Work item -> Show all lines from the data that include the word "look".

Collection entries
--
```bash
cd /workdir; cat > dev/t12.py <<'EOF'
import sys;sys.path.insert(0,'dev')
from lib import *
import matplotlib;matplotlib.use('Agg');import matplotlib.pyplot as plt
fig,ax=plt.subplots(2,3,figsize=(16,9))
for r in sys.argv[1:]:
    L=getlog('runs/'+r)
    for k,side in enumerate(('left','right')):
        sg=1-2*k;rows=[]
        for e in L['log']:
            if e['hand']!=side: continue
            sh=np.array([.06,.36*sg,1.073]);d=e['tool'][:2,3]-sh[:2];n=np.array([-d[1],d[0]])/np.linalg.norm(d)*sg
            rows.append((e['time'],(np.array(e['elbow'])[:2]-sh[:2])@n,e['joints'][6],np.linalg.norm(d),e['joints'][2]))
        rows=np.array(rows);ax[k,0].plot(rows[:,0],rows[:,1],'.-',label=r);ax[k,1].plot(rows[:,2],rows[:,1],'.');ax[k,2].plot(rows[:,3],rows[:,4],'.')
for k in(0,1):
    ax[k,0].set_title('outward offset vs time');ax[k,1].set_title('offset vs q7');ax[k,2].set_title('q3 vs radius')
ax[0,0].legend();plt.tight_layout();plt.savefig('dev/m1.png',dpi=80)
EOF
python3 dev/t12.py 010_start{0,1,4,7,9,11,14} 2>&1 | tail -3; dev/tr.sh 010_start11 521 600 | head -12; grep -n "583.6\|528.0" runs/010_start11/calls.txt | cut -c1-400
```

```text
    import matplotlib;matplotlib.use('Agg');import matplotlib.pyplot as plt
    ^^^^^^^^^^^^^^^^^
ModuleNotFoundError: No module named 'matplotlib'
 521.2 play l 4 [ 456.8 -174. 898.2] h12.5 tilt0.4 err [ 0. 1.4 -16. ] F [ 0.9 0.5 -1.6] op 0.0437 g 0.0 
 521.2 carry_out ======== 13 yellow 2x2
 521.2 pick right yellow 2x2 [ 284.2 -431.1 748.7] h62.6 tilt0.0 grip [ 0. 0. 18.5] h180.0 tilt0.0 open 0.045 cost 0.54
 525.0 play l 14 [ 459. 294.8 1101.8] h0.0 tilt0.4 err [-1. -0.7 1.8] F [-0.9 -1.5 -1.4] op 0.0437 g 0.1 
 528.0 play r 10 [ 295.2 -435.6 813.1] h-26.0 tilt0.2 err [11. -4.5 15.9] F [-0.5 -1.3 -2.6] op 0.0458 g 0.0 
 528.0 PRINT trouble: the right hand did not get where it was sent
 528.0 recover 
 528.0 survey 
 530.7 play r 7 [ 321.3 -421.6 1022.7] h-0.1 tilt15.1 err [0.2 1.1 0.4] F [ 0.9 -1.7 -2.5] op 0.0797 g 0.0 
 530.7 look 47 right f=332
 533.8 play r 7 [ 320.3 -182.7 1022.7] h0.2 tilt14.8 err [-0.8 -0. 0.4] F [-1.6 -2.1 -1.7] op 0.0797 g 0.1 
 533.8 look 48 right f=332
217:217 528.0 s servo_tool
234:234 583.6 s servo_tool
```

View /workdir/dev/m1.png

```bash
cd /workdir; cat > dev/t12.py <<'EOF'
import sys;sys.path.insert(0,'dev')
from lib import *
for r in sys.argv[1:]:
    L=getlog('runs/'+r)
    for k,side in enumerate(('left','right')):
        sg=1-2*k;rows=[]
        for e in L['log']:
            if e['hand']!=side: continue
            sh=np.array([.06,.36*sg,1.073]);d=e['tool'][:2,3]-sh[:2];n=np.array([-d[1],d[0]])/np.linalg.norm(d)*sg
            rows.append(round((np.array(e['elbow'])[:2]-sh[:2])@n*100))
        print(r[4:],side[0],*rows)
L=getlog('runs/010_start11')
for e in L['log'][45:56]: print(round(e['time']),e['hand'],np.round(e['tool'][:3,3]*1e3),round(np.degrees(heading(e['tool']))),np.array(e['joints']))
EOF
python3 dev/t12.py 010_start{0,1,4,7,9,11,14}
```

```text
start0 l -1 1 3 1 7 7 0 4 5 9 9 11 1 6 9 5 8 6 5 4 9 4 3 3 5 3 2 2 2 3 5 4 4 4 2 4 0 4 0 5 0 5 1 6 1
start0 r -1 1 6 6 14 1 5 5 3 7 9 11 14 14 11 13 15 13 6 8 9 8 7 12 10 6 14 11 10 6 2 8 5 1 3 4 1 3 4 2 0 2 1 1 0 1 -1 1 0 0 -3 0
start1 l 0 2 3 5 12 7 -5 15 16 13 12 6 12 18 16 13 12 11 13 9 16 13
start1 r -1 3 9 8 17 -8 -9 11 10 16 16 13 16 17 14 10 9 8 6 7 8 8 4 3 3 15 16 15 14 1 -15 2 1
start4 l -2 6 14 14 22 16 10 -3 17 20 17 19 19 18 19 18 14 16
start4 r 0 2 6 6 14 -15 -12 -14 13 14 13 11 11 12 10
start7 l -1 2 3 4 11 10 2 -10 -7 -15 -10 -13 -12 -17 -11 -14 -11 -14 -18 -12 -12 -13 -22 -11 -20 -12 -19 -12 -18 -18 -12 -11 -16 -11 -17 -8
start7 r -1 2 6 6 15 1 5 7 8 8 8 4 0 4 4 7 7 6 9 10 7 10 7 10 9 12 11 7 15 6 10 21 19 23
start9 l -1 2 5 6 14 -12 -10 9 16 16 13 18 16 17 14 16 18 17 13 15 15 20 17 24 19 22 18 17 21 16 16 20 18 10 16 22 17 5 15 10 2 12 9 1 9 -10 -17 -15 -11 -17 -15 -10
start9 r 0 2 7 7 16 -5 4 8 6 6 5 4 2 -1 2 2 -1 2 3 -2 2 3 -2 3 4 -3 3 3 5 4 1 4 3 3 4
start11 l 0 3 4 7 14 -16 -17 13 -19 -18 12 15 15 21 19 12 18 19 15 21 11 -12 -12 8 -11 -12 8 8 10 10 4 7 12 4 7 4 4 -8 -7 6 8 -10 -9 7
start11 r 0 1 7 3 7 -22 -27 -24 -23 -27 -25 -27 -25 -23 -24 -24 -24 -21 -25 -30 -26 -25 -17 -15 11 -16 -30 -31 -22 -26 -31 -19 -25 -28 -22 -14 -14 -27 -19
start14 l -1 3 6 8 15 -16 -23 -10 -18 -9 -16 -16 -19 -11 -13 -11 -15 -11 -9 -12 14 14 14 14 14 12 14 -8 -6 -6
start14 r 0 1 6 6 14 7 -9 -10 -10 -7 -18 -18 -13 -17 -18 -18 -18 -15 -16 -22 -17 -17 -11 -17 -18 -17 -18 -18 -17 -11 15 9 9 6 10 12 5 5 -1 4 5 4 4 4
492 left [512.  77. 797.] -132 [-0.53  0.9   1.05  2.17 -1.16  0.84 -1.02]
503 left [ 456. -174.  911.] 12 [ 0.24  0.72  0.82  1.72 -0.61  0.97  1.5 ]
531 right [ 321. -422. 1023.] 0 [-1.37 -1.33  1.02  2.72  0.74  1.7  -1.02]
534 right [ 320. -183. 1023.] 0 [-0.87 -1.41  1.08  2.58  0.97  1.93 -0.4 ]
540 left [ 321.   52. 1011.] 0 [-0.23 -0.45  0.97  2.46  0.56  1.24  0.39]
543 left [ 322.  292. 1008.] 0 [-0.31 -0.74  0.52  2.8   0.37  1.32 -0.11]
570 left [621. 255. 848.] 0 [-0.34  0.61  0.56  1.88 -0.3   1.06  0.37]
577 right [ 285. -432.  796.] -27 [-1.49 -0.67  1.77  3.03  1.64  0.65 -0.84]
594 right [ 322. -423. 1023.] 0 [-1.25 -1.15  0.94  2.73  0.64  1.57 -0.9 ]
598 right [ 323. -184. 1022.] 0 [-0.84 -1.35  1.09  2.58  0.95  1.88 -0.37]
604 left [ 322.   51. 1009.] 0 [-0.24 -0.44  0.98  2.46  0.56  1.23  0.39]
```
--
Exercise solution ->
 530.7 look 47 right f=332
 533.8 look 48 right f=332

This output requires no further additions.